Tuesday, May 18, 2010

Winsome Dimpledom

When Betty White reappeared on television, about a hundred years ago, she dropped into the Mary Tyler Moore Show and closed an open oven door with her bare knee. It was ferociously funny.

It made me a fan, about 7 on a one-to-ten scale of funny but oddly irrelevant culture heroes. Is Betty White really Who We Are?

Of course she is! She's the antithesis of aging, a Valkyrie warrior against the horrors of our common grave, an everlasting timeless beacon of perpetual life and joy, a sparkler in the darkness.

She's who we are all right. She's nuts, like us.

When Lawrence Welk finally popped his last cork, I thought I would never, ever, ever have to listen to that deedle-dee-DAH tink deedle-dee-DEE on Sunday nights again. Ever! But American Culture, so to speak, surprised me big time on that one. I should have seen it coming. It's not like I'd never seen a rerun before...

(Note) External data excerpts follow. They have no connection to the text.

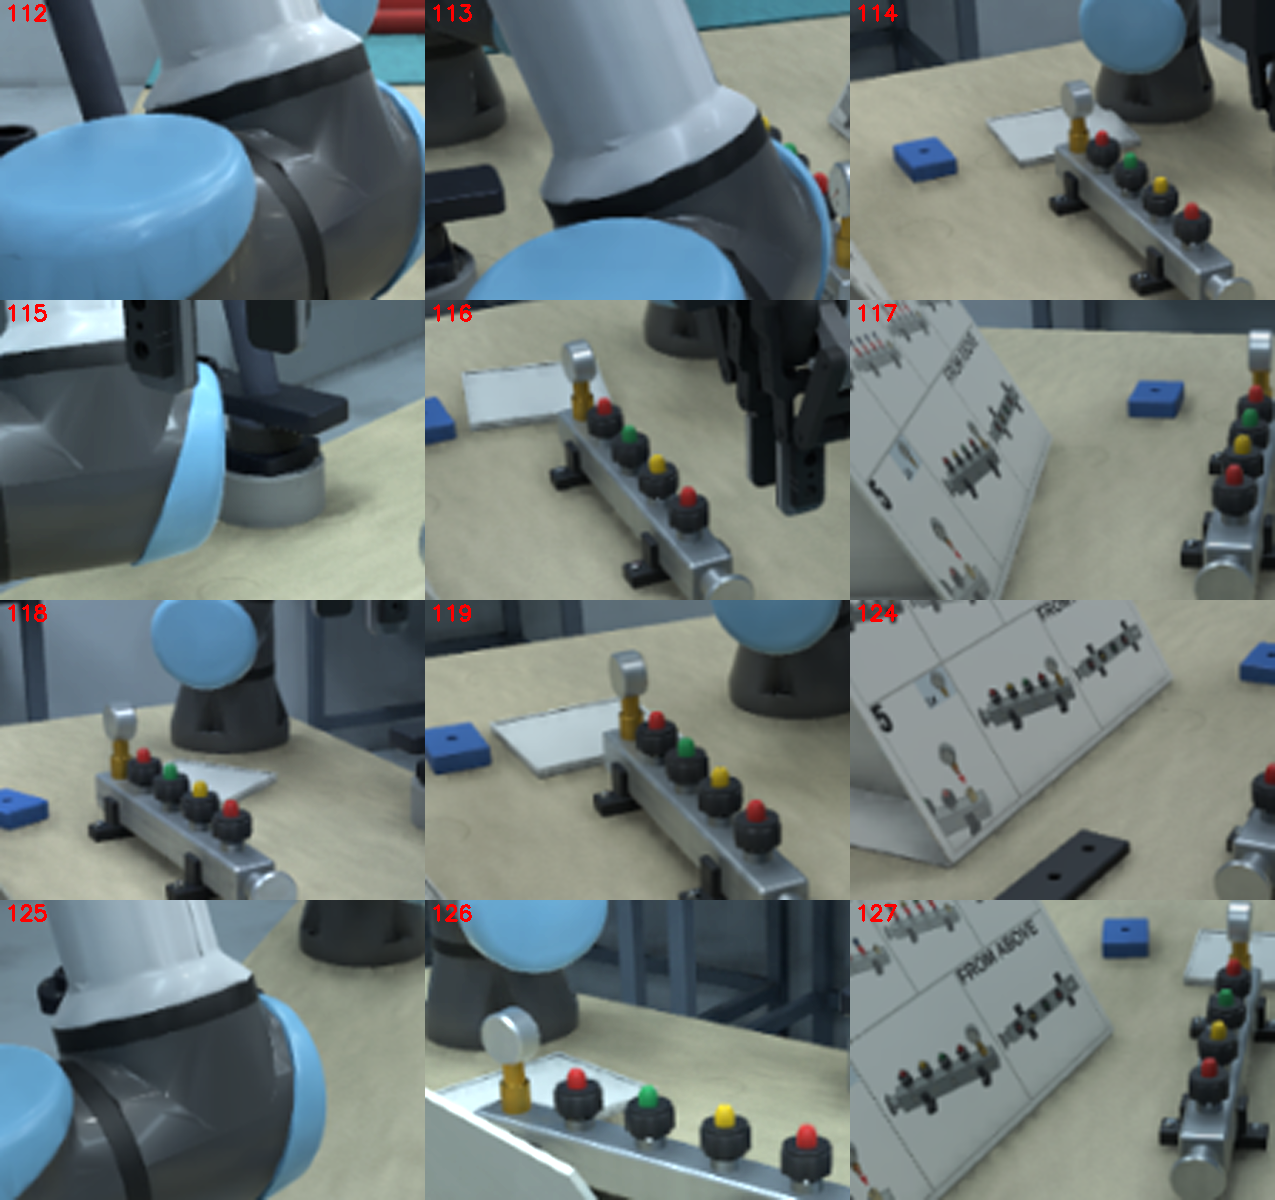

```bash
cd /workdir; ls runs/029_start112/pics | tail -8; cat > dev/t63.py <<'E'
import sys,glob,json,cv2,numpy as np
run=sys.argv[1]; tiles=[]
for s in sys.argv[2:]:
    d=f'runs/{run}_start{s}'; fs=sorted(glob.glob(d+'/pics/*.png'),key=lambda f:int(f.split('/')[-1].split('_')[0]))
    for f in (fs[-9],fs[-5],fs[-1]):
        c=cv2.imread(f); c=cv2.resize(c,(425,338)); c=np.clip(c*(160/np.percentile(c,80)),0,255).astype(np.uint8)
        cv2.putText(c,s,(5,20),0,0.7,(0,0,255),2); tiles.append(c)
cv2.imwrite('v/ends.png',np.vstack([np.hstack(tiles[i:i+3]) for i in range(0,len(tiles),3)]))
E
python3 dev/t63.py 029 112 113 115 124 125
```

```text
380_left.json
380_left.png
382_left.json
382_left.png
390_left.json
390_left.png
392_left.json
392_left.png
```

If Betty White ever does die, unthinkably, she too will be carefully wound 'round with Saran Wrap and Duck Tape, the answer from Modern Times to Mummy Shroud and then she will... slowly... dissolve, like Imogene Coca. Like Gracie Allen. Like Edie Adams. Like Betty Boop. Like the hologram of Isaac Asim...erm...Hari Seldon spouting "I told you so" epithegms (sic) to Foundation and Empire, and all and sundry, irrelevant without intention. Like...

Like ancient Egyptians, we Americans hate old people. Old people are zombies. And it's open season on zombies. I take it personally, although I'm just a baby old person (I'm only 65). I get feisty when I see this stuff.

I fight back. Senex bis puer!

A more phlegmatic apothegm, that is!